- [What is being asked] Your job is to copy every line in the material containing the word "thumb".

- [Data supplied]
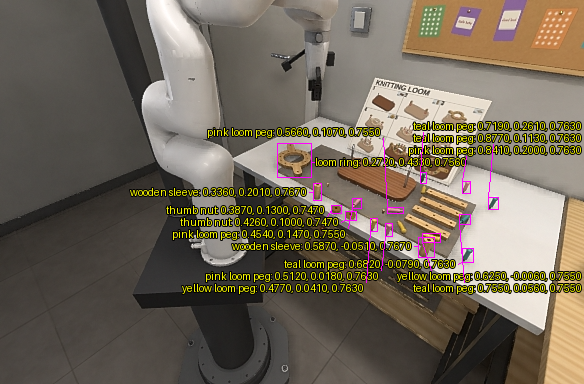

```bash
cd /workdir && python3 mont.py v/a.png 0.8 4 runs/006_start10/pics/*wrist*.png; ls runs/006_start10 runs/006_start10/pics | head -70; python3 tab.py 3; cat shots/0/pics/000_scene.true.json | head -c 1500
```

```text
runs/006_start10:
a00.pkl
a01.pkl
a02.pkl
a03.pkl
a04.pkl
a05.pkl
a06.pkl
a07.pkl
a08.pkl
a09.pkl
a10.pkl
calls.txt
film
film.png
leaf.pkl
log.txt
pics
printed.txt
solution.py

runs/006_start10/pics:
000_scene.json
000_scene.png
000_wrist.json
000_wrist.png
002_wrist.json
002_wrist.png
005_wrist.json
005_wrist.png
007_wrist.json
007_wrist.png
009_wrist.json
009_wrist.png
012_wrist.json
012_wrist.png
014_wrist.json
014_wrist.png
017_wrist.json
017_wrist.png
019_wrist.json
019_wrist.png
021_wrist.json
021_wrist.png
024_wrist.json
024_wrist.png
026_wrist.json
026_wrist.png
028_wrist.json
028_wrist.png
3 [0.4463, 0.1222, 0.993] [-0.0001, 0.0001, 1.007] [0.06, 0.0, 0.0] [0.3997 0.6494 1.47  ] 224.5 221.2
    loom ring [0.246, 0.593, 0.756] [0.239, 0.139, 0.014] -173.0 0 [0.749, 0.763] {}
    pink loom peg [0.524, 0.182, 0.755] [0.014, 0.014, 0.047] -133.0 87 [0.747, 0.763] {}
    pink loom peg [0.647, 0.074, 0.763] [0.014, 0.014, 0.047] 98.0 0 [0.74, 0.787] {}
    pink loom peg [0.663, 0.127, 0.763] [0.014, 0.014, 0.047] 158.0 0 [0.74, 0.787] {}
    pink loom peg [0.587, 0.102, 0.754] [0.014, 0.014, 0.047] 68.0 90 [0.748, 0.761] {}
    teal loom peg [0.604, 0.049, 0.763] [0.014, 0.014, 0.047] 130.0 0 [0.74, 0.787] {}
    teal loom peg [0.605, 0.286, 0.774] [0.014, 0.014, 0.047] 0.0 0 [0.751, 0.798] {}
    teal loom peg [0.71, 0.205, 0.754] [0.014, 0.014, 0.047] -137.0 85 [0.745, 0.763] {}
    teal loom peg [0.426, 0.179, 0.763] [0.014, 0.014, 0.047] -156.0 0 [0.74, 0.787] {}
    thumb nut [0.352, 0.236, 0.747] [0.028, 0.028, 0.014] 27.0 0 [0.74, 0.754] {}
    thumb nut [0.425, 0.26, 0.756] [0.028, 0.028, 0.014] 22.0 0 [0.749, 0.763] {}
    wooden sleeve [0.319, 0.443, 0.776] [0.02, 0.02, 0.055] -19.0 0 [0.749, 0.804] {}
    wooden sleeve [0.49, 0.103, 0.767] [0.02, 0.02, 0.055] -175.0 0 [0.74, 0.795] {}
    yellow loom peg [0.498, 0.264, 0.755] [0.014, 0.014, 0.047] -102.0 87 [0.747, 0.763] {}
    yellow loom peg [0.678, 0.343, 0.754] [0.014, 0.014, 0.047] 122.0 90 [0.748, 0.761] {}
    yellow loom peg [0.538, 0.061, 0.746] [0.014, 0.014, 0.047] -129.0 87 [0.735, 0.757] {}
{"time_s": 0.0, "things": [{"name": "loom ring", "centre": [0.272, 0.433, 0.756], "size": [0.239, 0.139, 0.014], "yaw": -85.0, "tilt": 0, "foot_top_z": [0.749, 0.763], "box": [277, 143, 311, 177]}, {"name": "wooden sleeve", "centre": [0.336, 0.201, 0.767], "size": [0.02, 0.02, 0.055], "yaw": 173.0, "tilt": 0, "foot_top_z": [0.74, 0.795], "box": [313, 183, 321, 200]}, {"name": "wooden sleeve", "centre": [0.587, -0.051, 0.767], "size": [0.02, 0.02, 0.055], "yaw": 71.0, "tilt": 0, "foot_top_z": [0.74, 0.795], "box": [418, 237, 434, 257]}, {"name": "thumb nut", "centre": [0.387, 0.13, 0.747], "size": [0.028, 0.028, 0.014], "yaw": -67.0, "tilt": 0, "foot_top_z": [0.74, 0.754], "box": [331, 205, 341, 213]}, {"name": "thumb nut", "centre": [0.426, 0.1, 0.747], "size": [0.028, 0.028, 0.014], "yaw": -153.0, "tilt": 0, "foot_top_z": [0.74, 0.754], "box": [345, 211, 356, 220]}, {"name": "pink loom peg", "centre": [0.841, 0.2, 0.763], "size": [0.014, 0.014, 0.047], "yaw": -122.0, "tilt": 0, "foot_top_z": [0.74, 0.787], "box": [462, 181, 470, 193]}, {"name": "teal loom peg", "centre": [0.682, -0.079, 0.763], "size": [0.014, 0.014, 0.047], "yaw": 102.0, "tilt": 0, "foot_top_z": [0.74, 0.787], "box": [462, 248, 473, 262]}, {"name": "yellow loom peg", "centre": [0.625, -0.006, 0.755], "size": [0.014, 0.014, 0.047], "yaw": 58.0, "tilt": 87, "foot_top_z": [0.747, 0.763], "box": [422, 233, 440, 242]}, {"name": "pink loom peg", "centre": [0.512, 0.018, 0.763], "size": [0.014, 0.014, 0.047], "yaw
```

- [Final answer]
    thumb nut [0.352, 0.236, 0.747] [0.028, 0.028, 0.014] 27.0 0 [0.74, 0.754] {}
    thumb nut [0.425, 0.26, 0.756] [0.028, 0.028, 0.014] 22.0 0 [0.749, 0.763] {}
{"time_s": 0.0, "things": [{"name": "loom ring", "centre": [0.272, 0.433, 0.756], "size": [0.239, 0.139, 0.014], "yaw": -85.0, "tilt": 0, "foot_top_z": [0.749, 0.763], "box": [277, 143, 311, 177]}, {"name": "wooden sleeve", "centre": [0.336, 0.201, 0.767], "size": [0.02, 0.02, 0.055], "yaw": 173.0, "tilt": 0, "foot_top_z": [0.74, 0.795], "box": [313, 183, 321, 200]}, {"name": "wooden sleeve", "centre": [0.587, -0.051, 0.767], "size": [0.02, 0.02, 0.055], "yaw": 71.0, "tilt": 0, "foot_top_z": [0.74, 0.795], "box": [418, 237, 434, 257]}, {"name": "thumb nut", "centre": [0.387, 0.13, 0.747], "size": [0.028, 0.028, 0.014], "yaw": -67.0, "tilt": 0, "foot_top_z": [0.74, 0.754], "box": [331, 205, 341, 213]}, {"name": "thumb nut", "centre": [0.426, 0.1, 0.747], "size": [0.028, 0.028, 0.014], "yaw": -153.0, "tilt": 0, "foot_top_z": [0.74, 0.754], "box": [345, 211, 356, 220]}, {"name": "pink loom peg", "centre": [0.841, 0.2, 0.763], "size": [0.014, 0.014, 0.047], "yaw": -122.0, "tilt": 0, "foot_top_z": [0.74, 0.787], "box": [462, 181, 470, 193]}, {"name": "teal loom peg", "centre": [0.682, -0.079, 0.763], "size": [0.014, 0.014, 0.047], "yaw": 102.0, "tilt": 0, "foot_top_z": [0.74, 0.787], "box": [462, 248, 473, 262]}, {"name": "yellow loom peg", "centre": [0.625, -0.006, 0.755], "size": [0.014, 0.014, 0.047], "yaw": 58.0, "tilt": 87, "foot_top_z": [0.747, 0.763], "box": [422, 233, 440, 242]}, {"name": "pink loom peg", "centre": [0.512, 0.018, 0.763], "size": [0.014, 0.014, 0.047], "yaw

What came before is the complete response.